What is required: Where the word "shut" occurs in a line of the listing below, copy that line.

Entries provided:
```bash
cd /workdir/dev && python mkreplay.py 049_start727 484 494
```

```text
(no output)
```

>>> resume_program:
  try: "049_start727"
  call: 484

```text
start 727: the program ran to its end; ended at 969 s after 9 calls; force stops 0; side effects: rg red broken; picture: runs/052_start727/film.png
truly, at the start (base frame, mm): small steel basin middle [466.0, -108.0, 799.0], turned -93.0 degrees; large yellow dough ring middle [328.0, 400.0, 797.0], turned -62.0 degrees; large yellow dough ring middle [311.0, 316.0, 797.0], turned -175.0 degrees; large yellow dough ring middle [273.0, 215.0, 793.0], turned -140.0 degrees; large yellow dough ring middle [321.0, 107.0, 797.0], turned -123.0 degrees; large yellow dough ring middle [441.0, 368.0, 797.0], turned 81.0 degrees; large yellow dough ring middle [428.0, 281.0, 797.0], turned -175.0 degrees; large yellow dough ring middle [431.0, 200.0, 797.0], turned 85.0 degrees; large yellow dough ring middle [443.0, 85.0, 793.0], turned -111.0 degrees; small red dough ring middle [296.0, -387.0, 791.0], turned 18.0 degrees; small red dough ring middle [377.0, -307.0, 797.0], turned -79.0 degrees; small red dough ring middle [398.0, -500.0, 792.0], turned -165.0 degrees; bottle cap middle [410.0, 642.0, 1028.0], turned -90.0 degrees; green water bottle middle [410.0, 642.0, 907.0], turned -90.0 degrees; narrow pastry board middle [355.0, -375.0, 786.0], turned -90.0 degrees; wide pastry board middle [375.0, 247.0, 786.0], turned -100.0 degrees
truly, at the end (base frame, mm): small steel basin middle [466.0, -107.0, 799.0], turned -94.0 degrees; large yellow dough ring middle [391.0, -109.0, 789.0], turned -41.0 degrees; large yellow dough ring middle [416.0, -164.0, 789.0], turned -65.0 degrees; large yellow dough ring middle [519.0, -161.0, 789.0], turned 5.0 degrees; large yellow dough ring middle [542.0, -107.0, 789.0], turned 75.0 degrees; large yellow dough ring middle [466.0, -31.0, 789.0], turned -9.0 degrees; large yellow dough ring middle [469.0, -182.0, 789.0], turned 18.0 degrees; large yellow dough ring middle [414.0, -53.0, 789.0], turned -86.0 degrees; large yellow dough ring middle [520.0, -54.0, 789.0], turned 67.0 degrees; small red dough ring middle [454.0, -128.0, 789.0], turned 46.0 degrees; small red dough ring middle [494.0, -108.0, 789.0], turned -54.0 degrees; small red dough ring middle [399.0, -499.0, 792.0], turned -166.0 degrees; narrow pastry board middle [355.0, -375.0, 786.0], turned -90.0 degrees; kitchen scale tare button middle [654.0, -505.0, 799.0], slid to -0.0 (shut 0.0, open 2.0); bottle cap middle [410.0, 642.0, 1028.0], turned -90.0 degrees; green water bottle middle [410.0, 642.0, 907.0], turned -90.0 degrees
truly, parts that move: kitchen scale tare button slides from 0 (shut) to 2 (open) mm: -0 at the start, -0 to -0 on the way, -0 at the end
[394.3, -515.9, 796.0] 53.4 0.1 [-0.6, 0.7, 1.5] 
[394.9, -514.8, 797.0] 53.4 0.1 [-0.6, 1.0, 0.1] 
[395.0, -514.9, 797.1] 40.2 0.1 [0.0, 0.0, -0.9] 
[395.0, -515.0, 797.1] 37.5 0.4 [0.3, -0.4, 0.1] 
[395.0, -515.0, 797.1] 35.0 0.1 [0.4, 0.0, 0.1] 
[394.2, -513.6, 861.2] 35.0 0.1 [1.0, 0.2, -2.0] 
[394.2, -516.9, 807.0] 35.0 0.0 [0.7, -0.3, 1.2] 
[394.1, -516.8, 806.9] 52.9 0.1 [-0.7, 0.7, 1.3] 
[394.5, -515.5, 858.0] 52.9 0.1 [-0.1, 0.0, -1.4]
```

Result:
truly, at the end (base frame, mm): small steel basin middle [466.0, -107.0, 799.0], turned -94.0 degrees; large yellow dough ring middle [391.0, -109.0, 789.0], turned -41.0 degrees; large yellow dough ring middle [416.0, -164.0, 789.0], turned -65.0 degrees; large yellow dough ring middle [519.0, -161.0, 789.0], turned 5.0 degrees; large yellow dough ring middle [542.0, -107.0, 789.0], turned 75.0 degrees; large yellow dough ring middle [466.0, -31.0, 789.0], turned -9.0 degrees; large yellow dough ring middle [469.0, -182.0, 789.0], turned 18.0 degrees; large yellow dough ring middle [414.0, -53.0, 789.0], turned -86.0 degrees; large yellow dough ring middle [520.0, -54.0, 789.0], turned 67.0 degrees; small red dough ring middle [454.0, -128.0, 789.0], turned 46.0 degrees; small red dough ring middle [494.0, -108.0, 789.0], turned -54.0 degrees; small red dough ring middle [399.0, -499.0, 792.0], turned -166.0 degrees; narrow pastry board middle [355.0, -375.0, 786.0], turned -90.0 degrees; kitchen scale tare button middle [654.0, -505.0, 799.0], slid to -0.0 (shut 0.0, open 2.0); bottle cap middle [410.0, 642.0, 1028.0], turned -90.0 degrees; green water bottle middle [410.0, 642.0, 907.0], turned -90.0 degrees
truly, parts that move: kitchen scale tare button slides from 0 (shut) to 2 (open) mm: -0 at the start, -0 to -0 on the way, -0 at the end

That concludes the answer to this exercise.